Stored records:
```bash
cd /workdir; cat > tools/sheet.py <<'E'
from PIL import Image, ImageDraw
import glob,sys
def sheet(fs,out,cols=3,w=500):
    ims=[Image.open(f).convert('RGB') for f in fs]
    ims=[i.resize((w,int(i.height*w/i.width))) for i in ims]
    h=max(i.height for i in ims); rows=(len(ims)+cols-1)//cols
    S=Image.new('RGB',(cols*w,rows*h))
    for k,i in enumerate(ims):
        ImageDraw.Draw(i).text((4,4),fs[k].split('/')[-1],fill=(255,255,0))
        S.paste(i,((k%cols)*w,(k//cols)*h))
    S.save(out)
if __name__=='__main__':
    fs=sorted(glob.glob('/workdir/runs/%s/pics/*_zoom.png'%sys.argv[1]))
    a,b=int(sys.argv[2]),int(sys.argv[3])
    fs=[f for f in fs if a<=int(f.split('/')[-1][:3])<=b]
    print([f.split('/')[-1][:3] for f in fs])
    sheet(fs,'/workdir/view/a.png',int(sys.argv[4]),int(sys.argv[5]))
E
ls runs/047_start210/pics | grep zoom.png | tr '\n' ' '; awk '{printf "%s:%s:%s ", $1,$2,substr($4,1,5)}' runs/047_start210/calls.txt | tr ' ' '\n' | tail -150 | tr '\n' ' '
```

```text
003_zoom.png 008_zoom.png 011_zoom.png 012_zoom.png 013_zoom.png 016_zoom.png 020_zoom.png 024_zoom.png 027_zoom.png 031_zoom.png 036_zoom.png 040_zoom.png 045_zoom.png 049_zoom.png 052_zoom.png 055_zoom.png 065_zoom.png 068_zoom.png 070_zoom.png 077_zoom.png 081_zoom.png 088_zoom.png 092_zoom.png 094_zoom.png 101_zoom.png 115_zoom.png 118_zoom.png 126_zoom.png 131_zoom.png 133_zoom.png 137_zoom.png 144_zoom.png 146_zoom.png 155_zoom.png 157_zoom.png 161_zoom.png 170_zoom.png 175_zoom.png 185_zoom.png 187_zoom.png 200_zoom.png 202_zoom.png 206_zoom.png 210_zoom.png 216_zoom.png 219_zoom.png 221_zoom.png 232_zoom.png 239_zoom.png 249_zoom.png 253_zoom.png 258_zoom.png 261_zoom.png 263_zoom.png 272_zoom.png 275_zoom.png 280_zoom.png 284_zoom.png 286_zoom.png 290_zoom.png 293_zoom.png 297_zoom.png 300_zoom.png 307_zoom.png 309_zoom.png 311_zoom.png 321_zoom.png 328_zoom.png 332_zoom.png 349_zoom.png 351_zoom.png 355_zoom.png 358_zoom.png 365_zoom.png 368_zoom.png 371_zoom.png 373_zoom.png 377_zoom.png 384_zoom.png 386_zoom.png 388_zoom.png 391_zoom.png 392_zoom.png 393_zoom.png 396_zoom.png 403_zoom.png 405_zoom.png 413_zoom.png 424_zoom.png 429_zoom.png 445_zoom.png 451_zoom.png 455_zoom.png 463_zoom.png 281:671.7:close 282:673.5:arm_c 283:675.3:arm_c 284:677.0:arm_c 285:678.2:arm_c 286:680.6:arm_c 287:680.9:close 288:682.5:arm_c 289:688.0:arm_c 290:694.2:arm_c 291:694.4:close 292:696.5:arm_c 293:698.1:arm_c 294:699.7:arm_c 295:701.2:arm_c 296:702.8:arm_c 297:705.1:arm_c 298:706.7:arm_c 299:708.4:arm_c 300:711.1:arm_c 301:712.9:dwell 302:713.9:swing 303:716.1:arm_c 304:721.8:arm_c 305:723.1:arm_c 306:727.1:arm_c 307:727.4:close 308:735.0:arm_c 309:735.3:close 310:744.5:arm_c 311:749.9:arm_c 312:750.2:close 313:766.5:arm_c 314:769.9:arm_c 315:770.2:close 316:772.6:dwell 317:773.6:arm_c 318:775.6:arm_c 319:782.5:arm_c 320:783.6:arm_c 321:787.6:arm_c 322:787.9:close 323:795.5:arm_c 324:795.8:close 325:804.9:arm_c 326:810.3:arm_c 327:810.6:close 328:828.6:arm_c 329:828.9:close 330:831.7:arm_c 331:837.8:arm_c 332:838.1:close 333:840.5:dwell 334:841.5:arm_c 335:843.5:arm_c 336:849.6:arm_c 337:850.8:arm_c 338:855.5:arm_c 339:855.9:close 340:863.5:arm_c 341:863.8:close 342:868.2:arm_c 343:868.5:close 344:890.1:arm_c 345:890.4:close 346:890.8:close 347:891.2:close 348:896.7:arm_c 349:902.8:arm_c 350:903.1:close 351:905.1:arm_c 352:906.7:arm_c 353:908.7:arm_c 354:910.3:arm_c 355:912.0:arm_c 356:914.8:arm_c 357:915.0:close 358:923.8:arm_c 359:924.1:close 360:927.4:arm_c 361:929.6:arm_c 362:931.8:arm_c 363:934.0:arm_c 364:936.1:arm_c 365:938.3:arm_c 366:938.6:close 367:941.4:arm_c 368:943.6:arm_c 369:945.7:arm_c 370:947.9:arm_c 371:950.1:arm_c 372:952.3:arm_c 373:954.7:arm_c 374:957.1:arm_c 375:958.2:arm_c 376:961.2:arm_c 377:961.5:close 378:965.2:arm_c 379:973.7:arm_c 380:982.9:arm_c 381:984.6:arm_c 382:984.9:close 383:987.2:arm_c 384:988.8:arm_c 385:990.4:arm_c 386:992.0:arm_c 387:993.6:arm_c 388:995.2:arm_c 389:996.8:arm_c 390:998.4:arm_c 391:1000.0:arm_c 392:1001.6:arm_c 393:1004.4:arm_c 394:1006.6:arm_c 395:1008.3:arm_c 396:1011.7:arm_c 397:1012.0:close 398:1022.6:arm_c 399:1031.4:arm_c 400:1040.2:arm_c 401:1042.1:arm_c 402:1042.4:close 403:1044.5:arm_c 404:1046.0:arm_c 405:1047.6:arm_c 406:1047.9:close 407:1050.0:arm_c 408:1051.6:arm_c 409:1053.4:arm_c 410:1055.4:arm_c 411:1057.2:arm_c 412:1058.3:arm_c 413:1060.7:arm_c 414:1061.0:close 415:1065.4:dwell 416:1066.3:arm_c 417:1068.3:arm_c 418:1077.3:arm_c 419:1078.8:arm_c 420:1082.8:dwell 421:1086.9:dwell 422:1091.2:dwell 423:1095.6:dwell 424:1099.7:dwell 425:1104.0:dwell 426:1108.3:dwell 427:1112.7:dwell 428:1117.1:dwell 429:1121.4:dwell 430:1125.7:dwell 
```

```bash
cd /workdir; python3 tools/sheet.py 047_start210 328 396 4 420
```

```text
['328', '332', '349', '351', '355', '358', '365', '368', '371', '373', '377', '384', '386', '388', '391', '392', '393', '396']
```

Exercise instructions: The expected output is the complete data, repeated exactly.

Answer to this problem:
```bash
cd /workdir; cat > tools/sheet.py <<'E'
from PIL import Image, ImageDraw
import glob,sys
def sheet(fs,out,cols=3,w=500):
    ims=[Image.open(f).convert('RGB') for f in fs]
    ims=[i.resize((w,int(i.height*w/i.width))) for i in ims]
    h=max(i.height for i in ims); rows=(len(ims)+cols-1)//cols
    S=Image.new('RGB',(cols*w,rows*h))
    for k,i in enumerate(ims):
        ImageDraw.Draw(i).text((4,4),fs[k].split('/')[-1],fill=(255,255,0))
        S.paste(i,((k%cols)*w,(k//cols)*h))
    S.save(out)
if __name__=='__main__':
    fs=sorted(glob.glob('/workdir/runs/%s/pics/*_zoom.png'%sys.argv[1]))
    a,b=int(sys.argv[2]),int(sys.argv[3])
    fs=[f for f in fs if a<=int(f.split('/')[-1][:3])<=b]
    print([f.split('/')[-1][:3] for f in fs])
    sheet(fs,'/workdir/view/a.png',int(sys.argv[4]),int(sys.argv[5]))
E
ls runs/047_start210/pics | grep zoom.png | tr '\n' ' '; awk '{printf "%s:%s:%s ", $1,$2,substr($4,1,5)}' runs/047_start210/calls.txt | tr ' ' '\n' | tail -150 | tr '\n' ' '
```

```text
003_zoom.png 008_zoom.png 011_zoom.png 012_zoom.png 013_zoom.png 016_zoom.png 020_zoom.png 024_zoom.png 027_zoom.png 031_zoom.png 036_zoom.png 040_zoom.png 045_zoom.png 049_zoom.png 052_zoom.png 055_zoom.png 065_zoom.png 068_zoom.png 070_zoom.png 077_zoom.png 081_zoom.png 088_zoom.png 092_zoom.png 094_zoom.png 101_zoom.png 115_zoom.png 118_zoom.png 126_zoom.png 131_zoom.png 133_zoom.png 137_zoom.png 144_zoom.png 146_zoom.png 155_zoom.png 157_zoom.png 161_zoom.png 170_zoom.png 175_zoom.png 185_zoom.png 187_zoom.png 200_zoom.png 202_zoom.png 206_zoom.png 210_zoom.png 216_zoom.png 219_zoom.png 221_zoom.png 232_zoom.png 239_zoom.png 249_zoom.png 253_zoom.png 258_zoom.png 261_zoom.png 263_zoom.png 272_zoom.png 275_zoom.png 280_zoom.png 284_zoom.png 286_zoom.png 290_zoom.png 293_zoom.png 297_zoom.png 300_zoom.png 307_zoom.png 309_zoom.png 311_zoom.png 321_zoom.png 328_zoom.png 332_zoom.png 349_zoom.png 351_zoom.png 355_zoom.png 358_zoom.png 365_zoom.png 368_zoom.png 371_zoom.png 373_zoom.png 377_zoom.png 384_zoom.png 386_zoom.png 388_zoom.png 391_zoom.png 392_zoom.png 393_zoom.png 396_zoom.png 403_zoom.png 405_zoom.png 413_zoom.png 424_zoom.png 429_zoom.png 445_zoom.png 451_zoom.png 455_zoom.png 463_zoom.png 281:671.7:close 282:673.5:arm_c 283:675.3:arm_c 284:677.0:arm_c 285:678.2:arm_c 286:680.6:arm_c 287:680.9:close 288:682.5:arm_c 289:688.0:arm_c 290:694.2:arm_c 291:694.4:close 292:696.5:arm_c 293:698.1:arm_c 294:699.7:arm_c 295:701.2:arm_c 296:702.8:arm_c 297:705.1:arm_c 298:706.7:arm_c 299:708.4:arm_c 300:711.1:arm_c 301:712.9:dwell 302:713.9:swing 303:716.1:arm_c 304:721.8:arm_c 305:723.1:arm_c 306:727.1:arm_c 307:727.4:close 308:735.0:arm_c 309:735.3:close 310:744.5:arm_c 311:749.9:arm_c 312:750.2:close 313:766.5:arm_c 314:769.9:arm_c 315:770.2:close 316:772.6:dwell 317:773.6:arm_c 318:775.6:arm_c 319:782.5:arm_c 320:783.6:arm_c 321:787.6:arm_c 322:787.9:close 323:795.5:arm_c 324:795.8:close 325:804.9:arm_c 326:810.3:arm_c 327:810.6:close 328:828.6:arm_c 329:828.9:close 330:831.7:arm_c 331:837.8:arm_c 332:838.1:close 333:840.5:dwell 334:841.5:arm_c 335:843.5:arm_c 336:849.6:arm_c 337:850.8:arm_c 338:855.5:arm_c 339:855.9:close 340:863.5:arm_c 341:863.8:close 342:868.2:arm_c 343:868.5:close 344:890.1:arm_c 345:890.4:close 346:890.8:close 347:891.2:close 348:896.7:arm_c 349:902.8:arm_c 350:903.1:close 351:905.1:arm_c 352:906.7:arm_c 353:908.7:arm_c 354:910.3:arm_c 355:912.0:arm_c 356:914.8:arm_c 357:915.0:close 358:923.8:arm_c 359:924.1:close 360:927.4:arm_c 361:929.6:arm_c 362:931.8:arm_c 363:934.0:arm_c 364:936.1:arm_c 365:938.3:arm_c 366:938.6:close 367:941.4:arm_c 368:943.6:arm_c 369:945.7:arm_c 370:947.9:arm_c 371:950.1:arm_c 372:952.3:arm_c 373:954.7:arm_c 374:957.1:arm_c 375:958.2:arm_c 376:961.2:arm_c 377:961.5:close 378:965.2:arm_c 379:973.7:arm_c 380:982.9:arm_c 381:984.6:arm_c 382:984.9:close 383:987.2:arm_c 384:988.8:arm_c 385:990.4:arm_c 386:992.0:arm_c 387:993.6:arm_c 388:995.2:arm_c 389:996.8:arm_c 390:998.4:arm_c 391:1000.0:arm_c 392:1001.6:arm_c 393:1004.4:arm_c 394:1006.6:arm_c 395:1008.3:arm_c 396:1011.7:arm_c 397:1012.0:close 398:1022.6:arm_c 399:1031.4:arm_c 400:1040.2:arm_c 401:1042.1:arm_c 402:1042.4:close 403:1044.5:arm_c 404:1046.0:arm_c 405:1047.6:arm_c 406:1047.9:close 407:1050.0:arm_c 408:1051.6:arm_c 409:1053.4:arm_c 410:1055.4:arm_c 411:1057.2:arm_c 412:1058.3:arm_c 413:1060.7:arm_c 414:1061.0:close 415:1065.4:dwell 416:1066.3:arm_c 417:1068.3:arm_c 418:1077.3:arm_c 419:1078.8:arm_c 420:1082.8:dwell 421:1086.9:dwell 422:1091.2:dwell 423:1095.6:dwell 424:1099.7:dwell 425:1104.0:dwell 426:1108.3:dwell 427:1112.7:dwell 428:1117.1:dwell 429:1121.4:dwell 430:1125.7:dwell 
```

```bash
cd /workdir; python3 tools/sheet.py 047_start210 328 396 4 420
```

```text
['328', '332', '349', '351', '355', '358', '365', '368', '371', '373', '377', '384', '386', '388', '391', '392', '393', '396']
```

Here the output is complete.